Feelings of powerlessness and being “fed up” didn’t just start today. They’ve become a larger way of feeling over time. They are a larger way of avoiding and “dealing” with what isn’t working. These feelings of oppression are largely a way of feeling sorry for yourself, angry that you are, and they are directed back at you in the form of feeling “powerless.”
When something doesn’t feel good it’s telling you to ask what you want. What do you really, really want?
However, there is something you can do that can help. When you feel largely in a negative way, go to a
positive place. Use the Emotional Gym and go to a feeling of love, peace, gratitude and joy that is not an escape from the problem but a place that is easier for you to observe it. You can’t use the Emotional Gym to hide from negative feelings, but you can use it to better look at why they are there. Practicing positive feelings will give you a buffer of a better place to observe what you let get you down. Go to a higher place and look at what feeling “oppressed” or “powerless” is telling you. How much of it is a habit that needs to change? What do you need to stay away from? Just what needs to be different? If you can’t figure it out, talk it out with someone.
When you largely feel “oppressed” or “powerless” you attract more of the same. When we make a decision to move in another direction and realize that you can feel a little gratitude or a little peace or a little love, you start to shake loose from feeling overwhelmed and oppressed.
Much of the time we are just too easily oppressed and overwhelmed, and feeling like a victim is an excuse for not taking action, for not being direct, and for not being clear with yourself about what you want.
By Dr. William K. Larkin on March 9, 2009
There is within us this search for unity, wholeness, and oneness. We are always being drawn to it and the more separated we are from ourselves and others and from this ultimate source of unity, the more discontent and out of our own skins we are.
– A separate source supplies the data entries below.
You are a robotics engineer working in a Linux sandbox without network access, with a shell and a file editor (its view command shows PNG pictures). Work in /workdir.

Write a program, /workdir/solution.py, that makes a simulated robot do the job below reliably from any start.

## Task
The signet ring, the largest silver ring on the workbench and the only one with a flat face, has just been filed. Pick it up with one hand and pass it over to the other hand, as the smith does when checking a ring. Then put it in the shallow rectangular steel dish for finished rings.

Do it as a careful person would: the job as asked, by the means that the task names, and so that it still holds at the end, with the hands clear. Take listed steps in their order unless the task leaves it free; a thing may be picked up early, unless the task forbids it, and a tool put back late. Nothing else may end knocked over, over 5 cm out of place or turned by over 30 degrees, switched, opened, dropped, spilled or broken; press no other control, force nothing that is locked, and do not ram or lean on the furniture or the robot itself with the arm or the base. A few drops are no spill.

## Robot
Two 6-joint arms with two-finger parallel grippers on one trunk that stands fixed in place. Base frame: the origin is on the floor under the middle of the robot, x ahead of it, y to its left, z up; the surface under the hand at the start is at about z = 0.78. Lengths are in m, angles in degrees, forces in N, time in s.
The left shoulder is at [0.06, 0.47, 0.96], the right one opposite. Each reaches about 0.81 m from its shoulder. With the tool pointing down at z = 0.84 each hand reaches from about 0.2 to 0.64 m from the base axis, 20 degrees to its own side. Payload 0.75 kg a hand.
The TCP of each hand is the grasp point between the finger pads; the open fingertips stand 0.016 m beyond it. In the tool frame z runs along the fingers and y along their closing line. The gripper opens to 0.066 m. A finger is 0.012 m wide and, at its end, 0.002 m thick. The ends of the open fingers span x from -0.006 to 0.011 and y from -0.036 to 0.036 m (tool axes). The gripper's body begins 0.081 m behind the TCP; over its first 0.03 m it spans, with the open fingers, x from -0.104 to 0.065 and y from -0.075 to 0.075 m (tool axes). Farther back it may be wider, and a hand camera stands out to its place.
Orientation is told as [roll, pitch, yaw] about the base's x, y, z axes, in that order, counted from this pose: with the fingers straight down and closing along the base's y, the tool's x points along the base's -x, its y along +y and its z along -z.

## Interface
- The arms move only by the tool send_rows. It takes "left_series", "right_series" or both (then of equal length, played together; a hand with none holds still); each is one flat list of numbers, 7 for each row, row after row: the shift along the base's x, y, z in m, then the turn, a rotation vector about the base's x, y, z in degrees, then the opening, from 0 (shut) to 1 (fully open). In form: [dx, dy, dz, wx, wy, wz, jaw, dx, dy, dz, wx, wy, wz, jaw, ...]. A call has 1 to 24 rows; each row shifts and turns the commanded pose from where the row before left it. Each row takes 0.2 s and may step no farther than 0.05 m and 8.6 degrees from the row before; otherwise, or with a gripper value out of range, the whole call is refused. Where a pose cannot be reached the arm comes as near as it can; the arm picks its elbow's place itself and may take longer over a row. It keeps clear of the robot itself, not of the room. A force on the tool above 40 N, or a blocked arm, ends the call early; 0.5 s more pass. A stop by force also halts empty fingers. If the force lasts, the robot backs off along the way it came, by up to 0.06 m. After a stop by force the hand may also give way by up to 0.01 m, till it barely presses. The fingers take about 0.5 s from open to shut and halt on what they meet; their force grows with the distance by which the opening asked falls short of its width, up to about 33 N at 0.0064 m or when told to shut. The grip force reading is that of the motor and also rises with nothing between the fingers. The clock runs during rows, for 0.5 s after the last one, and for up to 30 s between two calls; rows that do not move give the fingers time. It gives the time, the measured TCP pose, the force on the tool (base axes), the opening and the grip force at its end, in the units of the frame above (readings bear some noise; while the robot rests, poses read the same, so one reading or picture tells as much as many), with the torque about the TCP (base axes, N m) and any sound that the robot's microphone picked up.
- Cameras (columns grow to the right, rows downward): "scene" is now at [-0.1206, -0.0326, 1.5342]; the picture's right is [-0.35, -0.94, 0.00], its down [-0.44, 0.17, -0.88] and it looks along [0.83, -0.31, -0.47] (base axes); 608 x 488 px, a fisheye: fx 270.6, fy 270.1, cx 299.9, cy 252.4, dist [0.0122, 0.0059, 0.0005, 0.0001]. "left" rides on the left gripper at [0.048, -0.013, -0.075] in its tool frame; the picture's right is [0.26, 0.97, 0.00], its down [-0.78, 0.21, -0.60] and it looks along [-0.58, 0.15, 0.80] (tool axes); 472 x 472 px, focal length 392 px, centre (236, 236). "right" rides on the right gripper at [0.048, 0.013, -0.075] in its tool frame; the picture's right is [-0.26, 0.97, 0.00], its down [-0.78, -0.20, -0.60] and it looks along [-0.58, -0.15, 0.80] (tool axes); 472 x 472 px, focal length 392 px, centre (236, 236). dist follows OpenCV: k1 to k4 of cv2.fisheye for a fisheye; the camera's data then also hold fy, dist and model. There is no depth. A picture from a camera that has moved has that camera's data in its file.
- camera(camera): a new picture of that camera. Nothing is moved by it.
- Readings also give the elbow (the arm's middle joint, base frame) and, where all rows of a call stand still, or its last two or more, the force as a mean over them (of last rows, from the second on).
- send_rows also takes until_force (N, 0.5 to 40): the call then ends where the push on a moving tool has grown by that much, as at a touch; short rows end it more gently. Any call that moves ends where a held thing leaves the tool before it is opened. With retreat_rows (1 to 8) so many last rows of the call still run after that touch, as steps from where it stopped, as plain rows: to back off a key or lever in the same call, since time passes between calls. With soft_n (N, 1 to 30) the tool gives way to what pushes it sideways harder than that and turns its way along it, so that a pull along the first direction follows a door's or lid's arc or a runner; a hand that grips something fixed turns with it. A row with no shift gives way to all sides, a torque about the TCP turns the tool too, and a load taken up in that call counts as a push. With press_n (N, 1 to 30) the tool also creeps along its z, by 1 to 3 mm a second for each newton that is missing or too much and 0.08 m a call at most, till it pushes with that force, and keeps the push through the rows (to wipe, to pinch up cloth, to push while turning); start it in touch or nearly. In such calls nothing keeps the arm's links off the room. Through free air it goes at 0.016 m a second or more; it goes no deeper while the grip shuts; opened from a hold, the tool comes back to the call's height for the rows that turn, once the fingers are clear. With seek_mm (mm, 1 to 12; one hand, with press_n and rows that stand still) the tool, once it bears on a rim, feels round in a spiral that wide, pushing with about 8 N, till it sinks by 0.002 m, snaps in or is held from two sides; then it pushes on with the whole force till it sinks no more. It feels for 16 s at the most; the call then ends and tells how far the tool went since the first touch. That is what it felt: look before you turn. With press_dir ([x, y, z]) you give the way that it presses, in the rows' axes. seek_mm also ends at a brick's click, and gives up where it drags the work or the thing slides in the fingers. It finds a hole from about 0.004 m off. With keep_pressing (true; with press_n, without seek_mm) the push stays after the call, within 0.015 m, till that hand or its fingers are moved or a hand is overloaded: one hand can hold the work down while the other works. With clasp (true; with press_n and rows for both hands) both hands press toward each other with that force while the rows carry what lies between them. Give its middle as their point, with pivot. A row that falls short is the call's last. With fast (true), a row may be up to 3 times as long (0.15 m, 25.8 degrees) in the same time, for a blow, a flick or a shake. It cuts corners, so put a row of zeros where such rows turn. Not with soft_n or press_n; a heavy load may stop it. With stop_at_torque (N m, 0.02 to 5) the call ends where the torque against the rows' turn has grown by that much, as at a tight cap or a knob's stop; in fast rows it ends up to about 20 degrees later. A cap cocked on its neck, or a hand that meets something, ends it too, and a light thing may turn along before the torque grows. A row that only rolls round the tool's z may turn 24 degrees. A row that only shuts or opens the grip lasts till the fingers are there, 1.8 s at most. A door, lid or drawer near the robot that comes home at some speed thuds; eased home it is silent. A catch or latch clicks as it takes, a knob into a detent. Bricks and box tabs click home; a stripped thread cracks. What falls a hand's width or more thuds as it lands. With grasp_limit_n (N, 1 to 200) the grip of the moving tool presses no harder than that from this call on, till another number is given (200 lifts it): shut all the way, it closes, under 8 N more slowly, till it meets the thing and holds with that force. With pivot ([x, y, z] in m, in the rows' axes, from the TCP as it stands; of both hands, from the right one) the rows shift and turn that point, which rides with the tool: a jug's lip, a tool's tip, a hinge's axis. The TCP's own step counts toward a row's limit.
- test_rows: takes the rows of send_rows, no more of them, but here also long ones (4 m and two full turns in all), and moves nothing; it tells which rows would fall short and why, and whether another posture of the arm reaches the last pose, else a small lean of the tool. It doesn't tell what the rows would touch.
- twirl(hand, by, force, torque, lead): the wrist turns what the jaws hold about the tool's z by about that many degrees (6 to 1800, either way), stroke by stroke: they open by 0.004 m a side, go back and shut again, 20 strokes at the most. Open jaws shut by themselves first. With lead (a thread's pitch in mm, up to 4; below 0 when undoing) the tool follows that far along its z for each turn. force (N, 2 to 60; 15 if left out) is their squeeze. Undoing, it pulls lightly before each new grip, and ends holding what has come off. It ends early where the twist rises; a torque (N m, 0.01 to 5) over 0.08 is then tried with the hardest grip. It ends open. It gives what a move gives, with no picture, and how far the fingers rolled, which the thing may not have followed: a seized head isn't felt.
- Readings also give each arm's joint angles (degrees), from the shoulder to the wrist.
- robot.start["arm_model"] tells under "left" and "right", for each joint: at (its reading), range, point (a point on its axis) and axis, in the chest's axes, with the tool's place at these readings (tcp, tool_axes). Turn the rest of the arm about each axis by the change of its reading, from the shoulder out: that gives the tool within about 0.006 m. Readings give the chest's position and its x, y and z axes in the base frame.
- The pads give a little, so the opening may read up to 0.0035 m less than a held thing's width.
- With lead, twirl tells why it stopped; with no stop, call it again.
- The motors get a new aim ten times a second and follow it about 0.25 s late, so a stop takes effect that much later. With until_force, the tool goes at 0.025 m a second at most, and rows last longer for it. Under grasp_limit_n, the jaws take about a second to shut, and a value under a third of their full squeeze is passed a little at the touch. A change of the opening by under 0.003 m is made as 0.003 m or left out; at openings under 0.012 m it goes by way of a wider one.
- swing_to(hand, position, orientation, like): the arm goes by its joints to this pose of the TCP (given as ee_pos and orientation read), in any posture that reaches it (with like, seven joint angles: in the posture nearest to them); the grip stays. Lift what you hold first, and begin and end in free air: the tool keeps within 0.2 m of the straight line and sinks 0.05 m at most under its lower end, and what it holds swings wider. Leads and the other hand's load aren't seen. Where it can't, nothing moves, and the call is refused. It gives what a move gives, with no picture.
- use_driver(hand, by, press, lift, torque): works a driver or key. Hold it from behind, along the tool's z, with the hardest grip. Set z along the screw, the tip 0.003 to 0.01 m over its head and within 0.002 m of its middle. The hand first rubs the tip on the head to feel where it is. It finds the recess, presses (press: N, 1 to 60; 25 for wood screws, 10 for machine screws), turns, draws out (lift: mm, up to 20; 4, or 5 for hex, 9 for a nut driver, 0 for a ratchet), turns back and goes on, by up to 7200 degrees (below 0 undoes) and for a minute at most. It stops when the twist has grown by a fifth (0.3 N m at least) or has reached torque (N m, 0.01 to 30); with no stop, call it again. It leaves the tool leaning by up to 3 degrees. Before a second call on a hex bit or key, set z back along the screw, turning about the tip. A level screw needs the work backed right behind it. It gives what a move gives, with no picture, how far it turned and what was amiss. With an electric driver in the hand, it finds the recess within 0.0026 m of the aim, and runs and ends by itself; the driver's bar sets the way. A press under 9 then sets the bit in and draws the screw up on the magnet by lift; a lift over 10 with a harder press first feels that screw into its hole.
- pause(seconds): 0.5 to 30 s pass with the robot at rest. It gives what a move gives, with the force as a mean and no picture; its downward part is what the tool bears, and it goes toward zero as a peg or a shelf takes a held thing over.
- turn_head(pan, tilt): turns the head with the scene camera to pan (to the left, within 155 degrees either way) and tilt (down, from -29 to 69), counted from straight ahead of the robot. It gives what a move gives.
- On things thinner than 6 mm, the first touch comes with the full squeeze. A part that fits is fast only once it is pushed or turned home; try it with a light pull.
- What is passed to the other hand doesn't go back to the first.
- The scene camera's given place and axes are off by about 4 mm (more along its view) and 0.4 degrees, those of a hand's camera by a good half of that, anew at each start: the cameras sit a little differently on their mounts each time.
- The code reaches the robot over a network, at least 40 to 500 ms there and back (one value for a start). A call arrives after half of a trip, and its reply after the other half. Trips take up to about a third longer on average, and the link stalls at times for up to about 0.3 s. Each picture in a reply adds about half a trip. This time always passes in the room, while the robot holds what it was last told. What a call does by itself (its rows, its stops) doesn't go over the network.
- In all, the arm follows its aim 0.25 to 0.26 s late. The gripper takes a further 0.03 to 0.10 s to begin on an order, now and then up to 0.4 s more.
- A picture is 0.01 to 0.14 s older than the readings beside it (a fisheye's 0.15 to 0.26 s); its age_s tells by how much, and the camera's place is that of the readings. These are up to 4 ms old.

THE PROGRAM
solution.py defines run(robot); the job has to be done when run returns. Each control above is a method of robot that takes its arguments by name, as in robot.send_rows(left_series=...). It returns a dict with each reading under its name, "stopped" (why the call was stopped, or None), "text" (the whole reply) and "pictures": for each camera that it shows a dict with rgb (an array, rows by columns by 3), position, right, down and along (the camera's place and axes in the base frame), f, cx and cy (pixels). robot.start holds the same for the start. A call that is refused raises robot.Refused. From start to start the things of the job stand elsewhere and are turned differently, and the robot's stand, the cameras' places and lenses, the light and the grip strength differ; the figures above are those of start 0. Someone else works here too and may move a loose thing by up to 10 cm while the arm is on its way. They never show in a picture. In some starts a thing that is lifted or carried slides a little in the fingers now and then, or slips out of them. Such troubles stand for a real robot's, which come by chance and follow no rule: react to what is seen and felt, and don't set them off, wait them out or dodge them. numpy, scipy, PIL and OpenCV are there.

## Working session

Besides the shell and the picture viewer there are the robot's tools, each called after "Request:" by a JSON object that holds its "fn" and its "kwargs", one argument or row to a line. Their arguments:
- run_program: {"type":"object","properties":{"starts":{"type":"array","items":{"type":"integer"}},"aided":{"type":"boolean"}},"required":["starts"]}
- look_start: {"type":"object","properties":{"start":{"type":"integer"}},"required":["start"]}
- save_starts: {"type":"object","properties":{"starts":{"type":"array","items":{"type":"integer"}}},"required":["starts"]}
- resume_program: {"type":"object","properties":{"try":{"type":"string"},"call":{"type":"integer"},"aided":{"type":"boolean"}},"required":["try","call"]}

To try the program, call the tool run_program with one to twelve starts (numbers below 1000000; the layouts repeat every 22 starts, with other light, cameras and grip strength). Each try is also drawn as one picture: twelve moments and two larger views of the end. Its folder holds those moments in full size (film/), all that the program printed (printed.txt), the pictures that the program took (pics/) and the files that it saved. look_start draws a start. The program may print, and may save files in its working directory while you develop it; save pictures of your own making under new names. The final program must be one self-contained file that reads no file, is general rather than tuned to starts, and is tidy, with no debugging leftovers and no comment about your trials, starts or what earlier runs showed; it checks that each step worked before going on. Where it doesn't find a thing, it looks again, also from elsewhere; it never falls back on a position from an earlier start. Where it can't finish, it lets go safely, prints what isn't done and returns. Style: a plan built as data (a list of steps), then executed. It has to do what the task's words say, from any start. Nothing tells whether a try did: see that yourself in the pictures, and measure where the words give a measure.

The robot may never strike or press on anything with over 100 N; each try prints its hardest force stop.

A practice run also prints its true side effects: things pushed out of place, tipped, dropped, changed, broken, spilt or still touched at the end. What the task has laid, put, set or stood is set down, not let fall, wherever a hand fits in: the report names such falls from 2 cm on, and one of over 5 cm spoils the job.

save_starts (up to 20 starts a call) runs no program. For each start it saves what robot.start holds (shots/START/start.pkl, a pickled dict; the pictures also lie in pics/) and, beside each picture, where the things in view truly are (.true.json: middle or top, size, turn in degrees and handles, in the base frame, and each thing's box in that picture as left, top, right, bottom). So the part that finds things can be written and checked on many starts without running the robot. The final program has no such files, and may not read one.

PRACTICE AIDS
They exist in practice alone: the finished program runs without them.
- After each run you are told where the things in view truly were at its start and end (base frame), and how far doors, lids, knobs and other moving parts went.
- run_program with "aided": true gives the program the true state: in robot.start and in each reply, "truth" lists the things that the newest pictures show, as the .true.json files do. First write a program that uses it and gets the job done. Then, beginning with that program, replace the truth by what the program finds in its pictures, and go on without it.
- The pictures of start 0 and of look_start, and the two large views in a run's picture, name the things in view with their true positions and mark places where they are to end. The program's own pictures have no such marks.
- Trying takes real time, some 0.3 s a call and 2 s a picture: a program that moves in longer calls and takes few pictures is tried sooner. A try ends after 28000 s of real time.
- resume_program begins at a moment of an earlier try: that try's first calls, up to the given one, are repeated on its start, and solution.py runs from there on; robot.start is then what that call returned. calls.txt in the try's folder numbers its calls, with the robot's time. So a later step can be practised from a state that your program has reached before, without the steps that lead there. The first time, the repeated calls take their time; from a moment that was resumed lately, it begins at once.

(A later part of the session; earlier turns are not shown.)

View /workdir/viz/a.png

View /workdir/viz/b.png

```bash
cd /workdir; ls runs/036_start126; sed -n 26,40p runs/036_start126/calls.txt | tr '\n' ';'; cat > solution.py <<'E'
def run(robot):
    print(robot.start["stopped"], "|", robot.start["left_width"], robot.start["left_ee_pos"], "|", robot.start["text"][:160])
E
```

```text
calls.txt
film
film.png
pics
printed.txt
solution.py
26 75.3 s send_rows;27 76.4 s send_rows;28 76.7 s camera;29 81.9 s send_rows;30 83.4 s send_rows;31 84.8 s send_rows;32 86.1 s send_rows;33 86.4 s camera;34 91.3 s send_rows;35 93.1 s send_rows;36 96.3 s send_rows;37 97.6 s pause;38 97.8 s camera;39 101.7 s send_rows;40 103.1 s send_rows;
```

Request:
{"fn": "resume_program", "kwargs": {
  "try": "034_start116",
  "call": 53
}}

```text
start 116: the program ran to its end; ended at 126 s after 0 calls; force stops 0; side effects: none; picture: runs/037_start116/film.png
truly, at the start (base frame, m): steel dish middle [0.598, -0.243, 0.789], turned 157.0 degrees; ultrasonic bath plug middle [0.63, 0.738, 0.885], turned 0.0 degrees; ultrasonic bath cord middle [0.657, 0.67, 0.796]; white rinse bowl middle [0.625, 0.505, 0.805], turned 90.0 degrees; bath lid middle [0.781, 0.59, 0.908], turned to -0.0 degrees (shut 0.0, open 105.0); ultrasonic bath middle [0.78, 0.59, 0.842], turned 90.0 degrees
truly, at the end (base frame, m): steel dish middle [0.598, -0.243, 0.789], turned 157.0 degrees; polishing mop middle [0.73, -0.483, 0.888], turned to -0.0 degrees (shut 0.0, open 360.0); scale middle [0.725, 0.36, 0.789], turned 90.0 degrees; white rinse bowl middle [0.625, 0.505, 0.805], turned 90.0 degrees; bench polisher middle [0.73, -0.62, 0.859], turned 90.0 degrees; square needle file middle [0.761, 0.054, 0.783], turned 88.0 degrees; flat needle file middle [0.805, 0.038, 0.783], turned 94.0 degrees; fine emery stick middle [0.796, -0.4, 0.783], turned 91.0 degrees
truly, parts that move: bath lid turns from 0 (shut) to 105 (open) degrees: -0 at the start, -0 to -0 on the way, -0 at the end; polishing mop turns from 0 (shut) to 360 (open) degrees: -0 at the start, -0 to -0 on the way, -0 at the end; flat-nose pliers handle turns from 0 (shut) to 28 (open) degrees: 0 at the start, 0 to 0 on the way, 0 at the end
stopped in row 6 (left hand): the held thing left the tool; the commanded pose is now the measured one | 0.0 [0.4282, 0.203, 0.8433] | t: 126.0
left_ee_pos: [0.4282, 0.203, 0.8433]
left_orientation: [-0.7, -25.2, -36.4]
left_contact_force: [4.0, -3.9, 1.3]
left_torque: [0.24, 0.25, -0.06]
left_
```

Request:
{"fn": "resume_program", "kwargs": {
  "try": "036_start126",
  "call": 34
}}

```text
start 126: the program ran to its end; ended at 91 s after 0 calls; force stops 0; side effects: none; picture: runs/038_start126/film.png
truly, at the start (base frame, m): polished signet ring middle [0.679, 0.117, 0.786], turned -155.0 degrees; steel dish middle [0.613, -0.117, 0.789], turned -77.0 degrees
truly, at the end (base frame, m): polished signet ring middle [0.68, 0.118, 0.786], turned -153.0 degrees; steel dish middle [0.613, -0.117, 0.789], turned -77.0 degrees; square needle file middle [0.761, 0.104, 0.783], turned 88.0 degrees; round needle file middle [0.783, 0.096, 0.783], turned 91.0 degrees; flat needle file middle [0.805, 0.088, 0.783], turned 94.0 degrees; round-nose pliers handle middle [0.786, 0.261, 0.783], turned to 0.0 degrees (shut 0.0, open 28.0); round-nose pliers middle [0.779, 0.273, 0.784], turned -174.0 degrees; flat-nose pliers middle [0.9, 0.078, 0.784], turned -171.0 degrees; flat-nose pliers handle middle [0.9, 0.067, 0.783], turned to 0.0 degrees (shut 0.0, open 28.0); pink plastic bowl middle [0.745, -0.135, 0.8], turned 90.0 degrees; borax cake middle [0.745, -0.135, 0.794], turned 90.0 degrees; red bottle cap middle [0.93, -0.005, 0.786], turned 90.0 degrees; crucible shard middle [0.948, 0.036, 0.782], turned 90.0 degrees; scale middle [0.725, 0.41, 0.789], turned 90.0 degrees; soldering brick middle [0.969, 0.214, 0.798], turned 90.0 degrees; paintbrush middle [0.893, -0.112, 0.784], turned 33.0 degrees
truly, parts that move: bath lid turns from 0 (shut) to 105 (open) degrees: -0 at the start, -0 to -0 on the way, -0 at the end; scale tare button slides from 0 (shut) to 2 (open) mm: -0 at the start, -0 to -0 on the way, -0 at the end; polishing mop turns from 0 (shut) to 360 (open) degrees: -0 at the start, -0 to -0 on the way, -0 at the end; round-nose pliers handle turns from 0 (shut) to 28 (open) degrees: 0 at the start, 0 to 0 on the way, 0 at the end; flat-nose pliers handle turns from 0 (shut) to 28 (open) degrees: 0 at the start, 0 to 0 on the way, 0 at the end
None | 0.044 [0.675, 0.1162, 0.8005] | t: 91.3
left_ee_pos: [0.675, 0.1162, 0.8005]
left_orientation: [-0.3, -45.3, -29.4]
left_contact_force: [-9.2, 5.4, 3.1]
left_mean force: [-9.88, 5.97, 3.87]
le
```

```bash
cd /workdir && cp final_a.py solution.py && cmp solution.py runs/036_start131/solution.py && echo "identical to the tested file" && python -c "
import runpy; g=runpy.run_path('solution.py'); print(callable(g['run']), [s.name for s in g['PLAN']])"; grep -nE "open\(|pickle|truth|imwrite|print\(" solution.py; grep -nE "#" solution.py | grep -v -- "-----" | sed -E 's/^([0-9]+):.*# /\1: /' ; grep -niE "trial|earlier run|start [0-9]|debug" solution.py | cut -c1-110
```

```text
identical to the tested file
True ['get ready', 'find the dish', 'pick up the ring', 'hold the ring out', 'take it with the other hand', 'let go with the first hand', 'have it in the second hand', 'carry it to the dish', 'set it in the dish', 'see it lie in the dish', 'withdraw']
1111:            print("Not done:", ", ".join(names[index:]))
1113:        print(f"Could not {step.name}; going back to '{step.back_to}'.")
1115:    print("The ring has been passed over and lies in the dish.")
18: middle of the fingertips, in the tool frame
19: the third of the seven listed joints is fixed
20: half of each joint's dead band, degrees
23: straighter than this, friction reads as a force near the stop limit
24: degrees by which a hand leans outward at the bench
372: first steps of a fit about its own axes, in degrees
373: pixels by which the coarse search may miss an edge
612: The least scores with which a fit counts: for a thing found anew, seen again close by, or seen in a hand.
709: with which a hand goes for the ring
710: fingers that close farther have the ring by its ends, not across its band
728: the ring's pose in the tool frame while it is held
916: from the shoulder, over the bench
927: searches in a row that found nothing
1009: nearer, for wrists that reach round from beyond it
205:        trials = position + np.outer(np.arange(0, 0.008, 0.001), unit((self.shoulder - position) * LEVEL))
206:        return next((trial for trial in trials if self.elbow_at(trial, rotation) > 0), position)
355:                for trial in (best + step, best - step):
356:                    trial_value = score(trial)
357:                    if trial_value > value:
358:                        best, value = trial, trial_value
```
We are drawn, as if to a magnet to Oneness and Unity. But how to get there?
As simple as it is, our state of mind can take us there by plugging us in to this sense of unity. When you practice the Emotional Gym, especially the exercise of pulsing, you are going to be headed in that direction. Even in the beginning, when it seems that you can't even feel the feelings of love, peace, gratitude and joy and you can only think them, the contrast of that experience causes you to look at how your thinking or your behaviour needs to alter, usually just a little at a time. By no means do we have to be in a perfect place to feel any of these emotions. They will come just by wanting them and they will increase over time. You do not have to be whole or well or complete to get them. These feelings are at your finger tips and they are there for you all the time, even in the midst of loss and difficulty. They are present and possible even in pain.
Positive emotions like joy and love lead to a sense of unity. In the face of anything, you can have them. In the midst of suffering, you may be
only able to think them, but by wanting them, they come. Begin by pulsing them on a scale of 1-10. "1" is a little bit of them and "10" is a great amount. It is not great amounts of them that matter; it is small amounts of them over time that matter.
100 pulses of love, peace, joy and gratitude a day will do more for you than one or two very big experiences of these emo
tions in a month. Just pulse a little of them each day, over and over and over until they become the ambient sound track in the back of your mind. They will begin to play like a song that you can't get out of your mind.
Zorba, in the midst of deep grief over the loss of his son, chose to dance. Dance with these emotions that are also states of mind, and your intention to feel them will grow, and they will answer you back and grow within you.